Another time my son and two friends were playing. They were getting along so well, I barely noticed they were around.......until.......the dreaded quiet kicked in and I rushed to find the source. I was especially panicked this time because when I went to the bedroom where they were playing, they were nowhere to be found! But I heard giggling and opened up the closet. There sat three little sneaks, with a bottle of Tums, and each of them had suspicious, chalky substance around their mouths. I'm not sure how many they ate, but all I kept thinking was thank God it was just Tums!
When my daughter was in preschool she had a "playdate" with another child and a good friend after school. My friend and I enjoyed the afternoon kid-free and returned a few hours later to collect our offspring. Nothing seemed amiss until several hours later when my friend called me. "Have you given Hannah a bath yet?" she asked. "Um, no.....why?" I replied. "Well," she said, "you might want to strip her down!" I lifted Hannah's shirt and her entire stomach was blue. Indelible, Magic Marker blue to be exact! Apparently the girls had acquired a marker and used it to draw all over each others' bodies (but, cleverly, only where clothing concealed it). Same with the arms and legs - completely covered in blue scribbles! That one took DAYS, and many baths, to get rid of.

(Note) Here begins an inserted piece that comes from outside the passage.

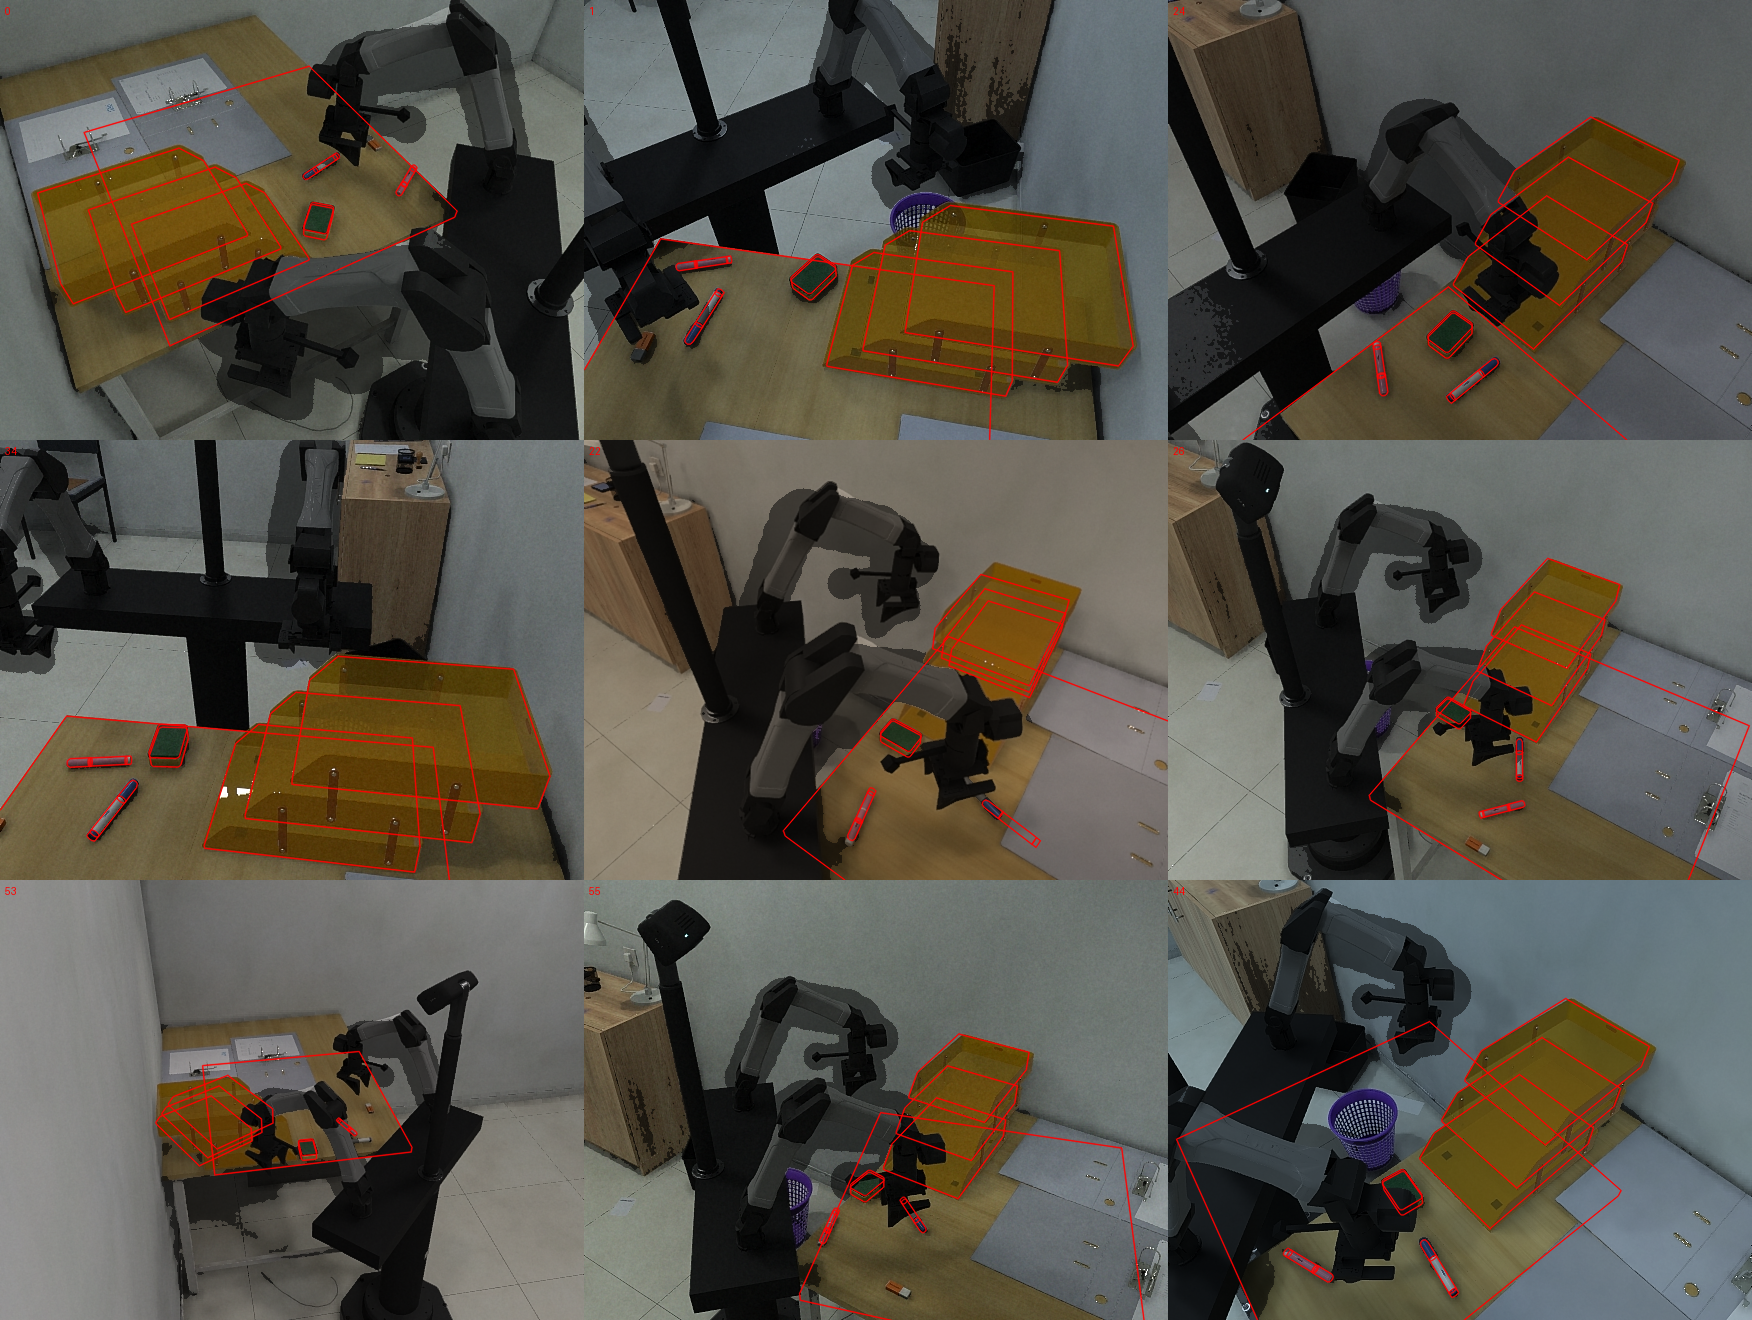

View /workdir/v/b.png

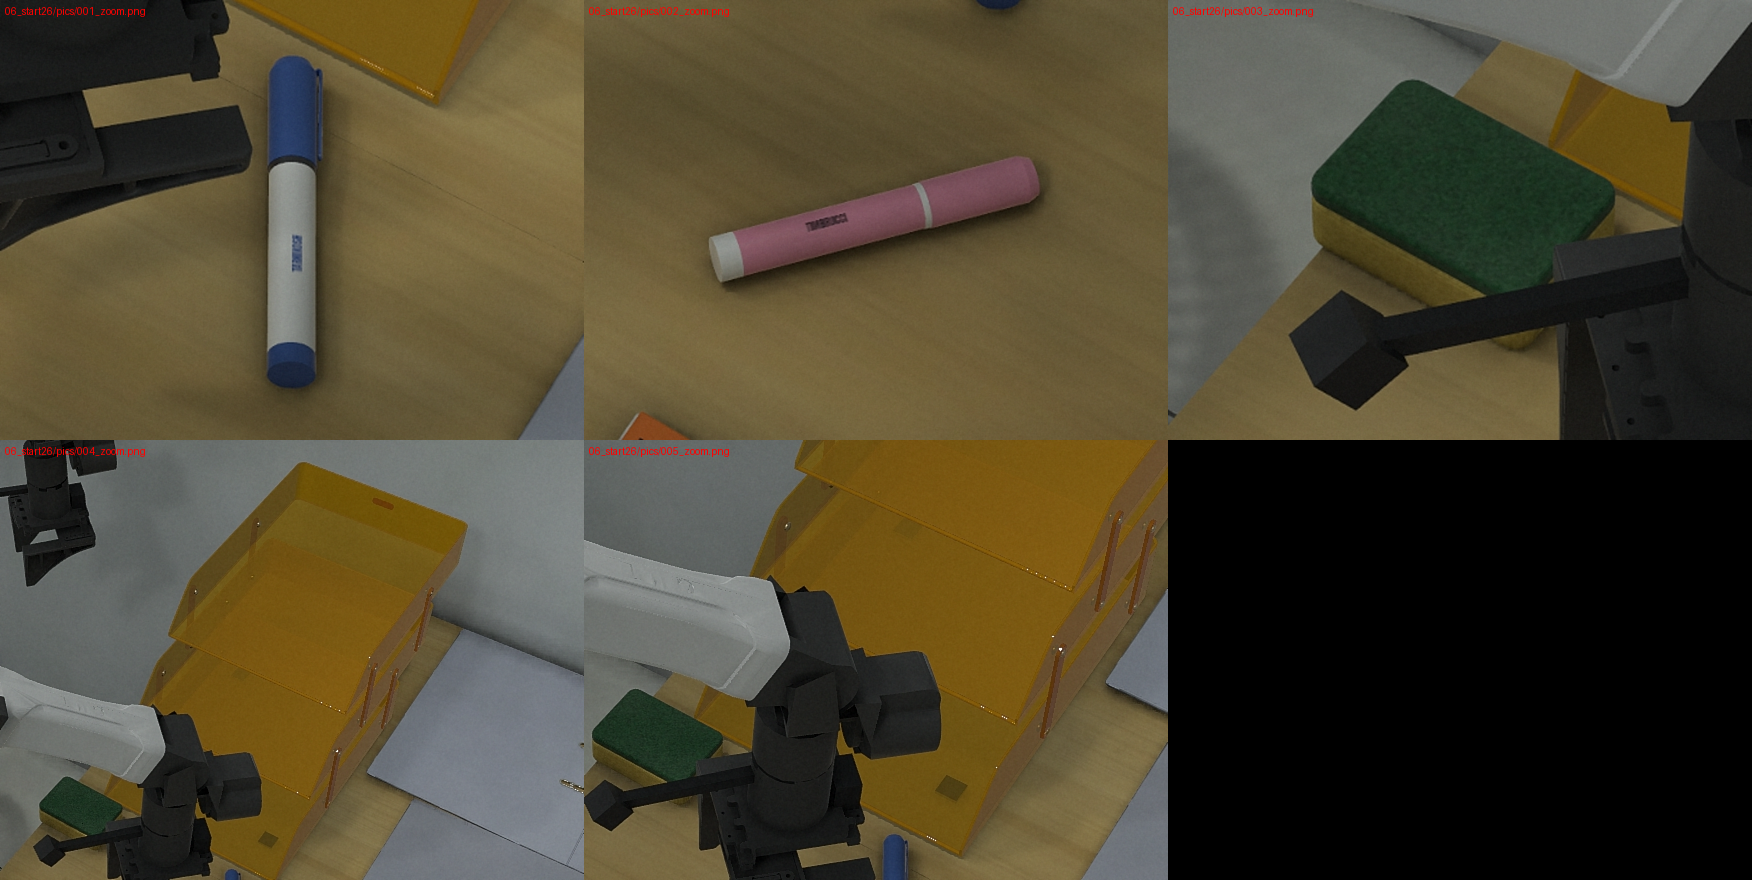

When my oldest daughter was a pre-teen, she had a friend over to "do makeovers". The friend left with swollen red eyes. Let me explain. In an effort to look "really pretty" my daughter had mistaken gold sparkly nail polish for eyeshadow and painted her friend's eyes. When we discovered the mistake, we attempted to remove it with polish remover, and, well.......let's just say her friend had very sensitive skin. That was fun to explain to her mom.
Once, when my son was home with me in his preschool years, he was playing by himself in his room and I was enjoying the rare peace that comes with NOT having a small child glued to my leg. It got very quiet so I went to check it out and found him asleep on the toilet, folded in half, chest on his legs and balancing precariously on the porcelain throne. Did I rush to save him from what would have been a painful (and shocking) fall? I did not. I grabbed my camera and now have, in my possession, a treasure to share with his future girlfriends, or perhaps include in a photo montage at his wedding.
Not too long ago, I was going through some old videos in an attempt to make sense of the miles of VHS tape we have documenting our children's young lives, when I came across a whole series of newscasts filmed in my eldest child's bedroom and starring each of my kids as reporter, meteorologist, field reporter, and the like. They had even set up a "news desk" and made signs. I have no idea when this happened. Obviously once when it was very, very quiet.
So, beware, parents! Your kids have secret lives! That, or we're just really clueless. But, if by chance things become really quiet in the midst of chaos, you should probably check it out. It might be the photo op of the decade!